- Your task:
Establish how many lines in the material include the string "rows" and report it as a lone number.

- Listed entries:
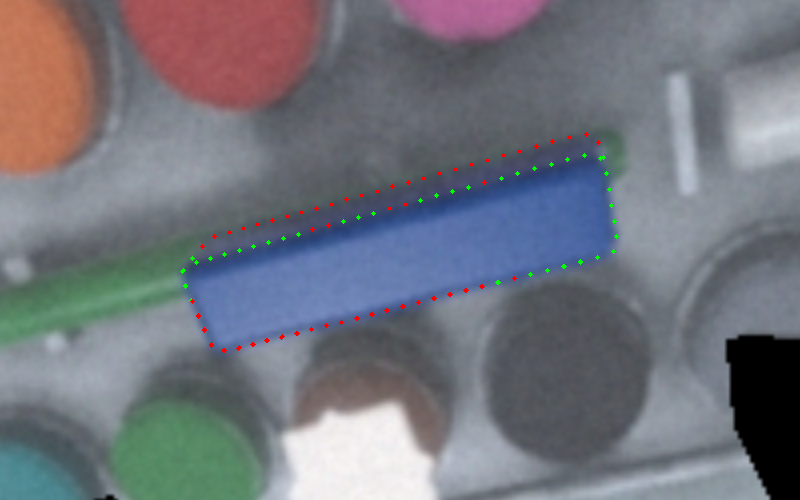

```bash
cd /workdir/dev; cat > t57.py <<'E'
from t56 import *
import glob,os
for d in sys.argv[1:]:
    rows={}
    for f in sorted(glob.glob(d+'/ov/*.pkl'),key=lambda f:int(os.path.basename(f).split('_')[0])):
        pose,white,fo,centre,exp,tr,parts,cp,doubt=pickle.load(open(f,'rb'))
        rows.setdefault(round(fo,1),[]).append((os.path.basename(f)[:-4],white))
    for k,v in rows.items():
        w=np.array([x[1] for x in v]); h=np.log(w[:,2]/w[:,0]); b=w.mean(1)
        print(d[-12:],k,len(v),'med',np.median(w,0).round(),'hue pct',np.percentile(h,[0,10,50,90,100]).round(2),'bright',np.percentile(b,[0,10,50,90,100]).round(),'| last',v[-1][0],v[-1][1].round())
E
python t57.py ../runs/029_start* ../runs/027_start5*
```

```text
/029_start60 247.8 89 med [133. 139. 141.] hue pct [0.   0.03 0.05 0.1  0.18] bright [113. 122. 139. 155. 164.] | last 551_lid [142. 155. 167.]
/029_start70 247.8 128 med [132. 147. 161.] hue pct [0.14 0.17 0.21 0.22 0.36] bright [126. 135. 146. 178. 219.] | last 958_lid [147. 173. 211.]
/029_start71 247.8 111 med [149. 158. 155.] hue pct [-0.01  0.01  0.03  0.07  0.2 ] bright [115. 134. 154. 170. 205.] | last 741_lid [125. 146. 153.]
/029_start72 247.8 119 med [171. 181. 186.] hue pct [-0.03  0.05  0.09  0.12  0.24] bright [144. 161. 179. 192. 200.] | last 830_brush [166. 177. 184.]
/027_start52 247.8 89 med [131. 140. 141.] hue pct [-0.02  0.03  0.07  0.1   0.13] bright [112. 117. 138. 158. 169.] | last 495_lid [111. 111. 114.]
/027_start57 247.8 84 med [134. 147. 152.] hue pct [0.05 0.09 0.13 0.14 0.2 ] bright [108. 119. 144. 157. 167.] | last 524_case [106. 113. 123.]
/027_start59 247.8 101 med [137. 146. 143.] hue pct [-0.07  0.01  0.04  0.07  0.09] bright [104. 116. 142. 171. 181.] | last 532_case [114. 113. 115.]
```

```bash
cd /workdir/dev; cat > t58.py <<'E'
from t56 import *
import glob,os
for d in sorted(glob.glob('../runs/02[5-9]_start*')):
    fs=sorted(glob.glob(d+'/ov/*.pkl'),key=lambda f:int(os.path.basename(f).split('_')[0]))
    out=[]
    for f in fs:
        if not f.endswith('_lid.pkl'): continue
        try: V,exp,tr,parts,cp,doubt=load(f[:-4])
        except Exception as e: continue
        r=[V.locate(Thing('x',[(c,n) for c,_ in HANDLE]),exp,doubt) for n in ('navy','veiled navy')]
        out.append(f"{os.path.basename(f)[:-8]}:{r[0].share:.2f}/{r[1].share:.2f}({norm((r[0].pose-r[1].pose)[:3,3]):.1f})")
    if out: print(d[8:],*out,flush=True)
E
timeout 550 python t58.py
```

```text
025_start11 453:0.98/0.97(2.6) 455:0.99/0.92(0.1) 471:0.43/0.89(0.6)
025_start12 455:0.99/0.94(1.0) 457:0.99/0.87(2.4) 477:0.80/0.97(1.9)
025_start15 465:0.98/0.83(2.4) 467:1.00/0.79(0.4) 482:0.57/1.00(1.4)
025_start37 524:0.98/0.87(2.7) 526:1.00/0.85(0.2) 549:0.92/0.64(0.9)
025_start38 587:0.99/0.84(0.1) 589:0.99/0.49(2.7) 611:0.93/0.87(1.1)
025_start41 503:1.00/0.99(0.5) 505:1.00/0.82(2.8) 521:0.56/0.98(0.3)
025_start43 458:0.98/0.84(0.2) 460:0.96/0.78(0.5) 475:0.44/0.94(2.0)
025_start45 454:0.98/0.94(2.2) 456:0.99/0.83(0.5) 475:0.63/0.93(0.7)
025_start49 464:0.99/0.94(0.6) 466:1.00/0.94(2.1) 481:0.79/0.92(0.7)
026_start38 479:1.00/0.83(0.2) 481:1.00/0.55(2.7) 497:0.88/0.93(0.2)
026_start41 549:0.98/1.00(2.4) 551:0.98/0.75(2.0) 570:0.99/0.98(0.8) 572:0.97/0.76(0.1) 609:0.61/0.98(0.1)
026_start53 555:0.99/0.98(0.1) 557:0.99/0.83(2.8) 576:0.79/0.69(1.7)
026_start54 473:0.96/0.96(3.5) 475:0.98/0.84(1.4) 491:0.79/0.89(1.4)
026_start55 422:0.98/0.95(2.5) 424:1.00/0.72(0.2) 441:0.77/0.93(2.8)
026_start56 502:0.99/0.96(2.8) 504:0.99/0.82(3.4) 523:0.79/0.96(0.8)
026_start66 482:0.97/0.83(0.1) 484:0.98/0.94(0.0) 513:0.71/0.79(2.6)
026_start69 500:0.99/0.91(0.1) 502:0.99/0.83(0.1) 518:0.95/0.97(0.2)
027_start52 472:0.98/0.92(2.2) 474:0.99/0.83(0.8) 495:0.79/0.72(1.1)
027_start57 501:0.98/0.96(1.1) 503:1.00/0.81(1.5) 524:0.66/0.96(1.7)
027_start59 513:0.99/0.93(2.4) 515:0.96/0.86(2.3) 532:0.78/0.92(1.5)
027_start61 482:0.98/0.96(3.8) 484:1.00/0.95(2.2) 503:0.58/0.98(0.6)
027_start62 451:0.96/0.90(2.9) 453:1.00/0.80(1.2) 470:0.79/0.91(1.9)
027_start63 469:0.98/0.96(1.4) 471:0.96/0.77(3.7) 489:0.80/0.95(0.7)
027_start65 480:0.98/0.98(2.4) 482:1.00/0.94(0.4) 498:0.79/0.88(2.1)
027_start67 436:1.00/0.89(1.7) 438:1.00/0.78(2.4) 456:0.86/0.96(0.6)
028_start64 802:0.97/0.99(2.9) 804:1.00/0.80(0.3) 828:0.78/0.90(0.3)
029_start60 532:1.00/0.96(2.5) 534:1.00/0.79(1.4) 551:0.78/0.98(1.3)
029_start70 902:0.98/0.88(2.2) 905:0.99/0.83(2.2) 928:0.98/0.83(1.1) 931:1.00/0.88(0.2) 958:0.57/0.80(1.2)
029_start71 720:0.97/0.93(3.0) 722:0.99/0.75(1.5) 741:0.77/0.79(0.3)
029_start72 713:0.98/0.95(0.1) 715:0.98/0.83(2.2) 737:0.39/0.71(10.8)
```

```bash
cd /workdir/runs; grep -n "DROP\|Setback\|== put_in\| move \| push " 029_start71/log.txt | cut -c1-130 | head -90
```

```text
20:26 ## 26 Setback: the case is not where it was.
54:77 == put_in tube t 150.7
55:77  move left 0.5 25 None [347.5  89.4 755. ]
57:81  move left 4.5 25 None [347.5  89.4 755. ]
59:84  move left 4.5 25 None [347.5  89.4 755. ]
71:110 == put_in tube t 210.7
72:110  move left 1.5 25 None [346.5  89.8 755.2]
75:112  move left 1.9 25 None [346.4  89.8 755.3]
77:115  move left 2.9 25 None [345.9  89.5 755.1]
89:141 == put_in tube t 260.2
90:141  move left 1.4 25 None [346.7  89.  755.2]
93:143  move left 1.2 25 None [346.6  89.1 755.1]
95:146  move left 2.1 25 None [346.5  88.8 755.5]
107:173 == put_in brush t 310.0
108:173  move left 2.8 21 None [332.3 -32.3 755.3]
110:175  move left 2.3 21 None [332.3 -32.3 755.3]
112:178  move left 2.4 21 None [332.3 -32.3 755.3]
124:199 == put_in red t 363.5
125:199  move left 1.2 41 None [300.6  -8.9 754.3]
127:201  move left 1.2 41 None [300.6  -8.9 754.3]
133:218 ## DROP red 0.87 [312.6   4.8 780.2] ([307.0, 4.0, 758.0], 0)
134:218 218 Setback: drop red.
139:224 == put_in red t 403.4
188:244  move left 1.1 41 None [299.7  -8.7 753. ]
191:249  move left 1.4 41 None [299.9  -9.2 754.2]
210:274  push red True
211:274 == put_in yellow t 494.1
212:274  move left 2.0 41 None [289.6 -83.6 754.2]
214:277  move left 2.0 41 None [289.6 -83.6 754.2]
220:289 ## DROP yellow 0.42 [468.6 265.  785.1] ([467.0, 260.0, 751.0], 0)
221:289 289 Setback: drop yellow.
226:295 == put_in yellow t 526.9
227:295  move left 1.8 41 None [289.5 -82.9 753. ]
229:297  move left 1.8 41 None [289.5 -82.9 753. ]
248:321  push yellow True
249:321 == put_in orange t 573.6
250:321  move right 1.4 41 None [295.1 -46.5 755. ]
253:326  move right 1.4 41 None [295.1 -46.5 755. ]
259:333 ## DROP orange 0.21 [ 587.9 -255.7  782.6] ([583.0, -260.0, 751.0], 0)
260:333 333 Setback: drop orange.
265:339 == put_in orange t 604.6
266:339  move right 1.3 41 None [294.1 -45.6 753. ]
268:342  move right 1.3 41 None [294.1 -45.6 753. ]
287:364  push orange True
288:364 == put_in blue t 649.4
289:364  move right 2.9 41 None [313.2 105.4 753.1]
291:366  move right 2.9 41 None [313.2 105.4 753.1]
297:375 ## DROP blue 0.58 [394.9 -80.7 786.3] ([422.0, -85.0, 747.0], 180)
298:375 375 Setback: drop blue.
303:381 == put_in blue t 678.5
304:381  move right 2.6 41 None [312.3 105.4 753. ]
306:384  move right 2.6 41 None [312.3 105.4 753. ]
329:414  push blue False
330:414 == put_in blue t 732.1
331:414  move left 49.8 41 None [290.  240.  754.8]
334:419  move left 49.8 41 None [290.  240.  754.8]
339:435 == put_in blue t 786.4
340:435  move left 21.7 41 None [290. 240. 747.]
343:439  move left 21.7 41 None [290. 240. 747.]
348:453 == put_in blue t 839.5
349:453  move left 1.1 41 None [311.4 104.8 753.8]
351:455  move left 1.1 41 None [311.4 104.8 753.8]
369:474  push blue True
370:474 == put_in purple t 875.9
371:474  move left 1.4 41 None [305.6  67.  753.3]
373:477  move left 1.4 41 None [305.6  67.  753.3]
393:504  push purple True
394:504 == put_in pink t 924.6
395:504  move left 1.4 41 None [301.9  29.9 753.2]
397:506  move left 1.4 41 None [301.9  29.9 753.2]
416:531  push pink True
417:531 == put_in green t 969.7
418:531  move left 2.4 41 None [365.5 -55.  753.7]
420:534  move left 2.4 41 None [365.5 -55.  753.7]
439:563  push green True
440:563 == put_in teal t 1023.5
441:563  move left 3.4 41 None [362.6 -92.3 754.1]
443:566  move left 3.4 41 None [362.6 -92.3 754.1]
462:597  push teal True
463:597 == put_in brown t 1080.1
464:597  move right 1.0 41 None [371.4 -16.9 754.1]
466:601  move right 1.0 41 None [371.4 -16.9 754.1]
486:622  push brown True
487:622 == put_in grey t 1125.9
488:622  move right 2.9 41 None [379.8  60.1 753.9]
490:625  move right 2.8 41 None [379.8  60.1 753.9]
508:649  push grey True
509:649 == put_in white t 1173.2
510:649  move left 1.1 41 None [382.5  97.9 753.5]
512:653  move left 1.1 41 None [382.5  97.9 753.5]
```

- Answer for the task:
3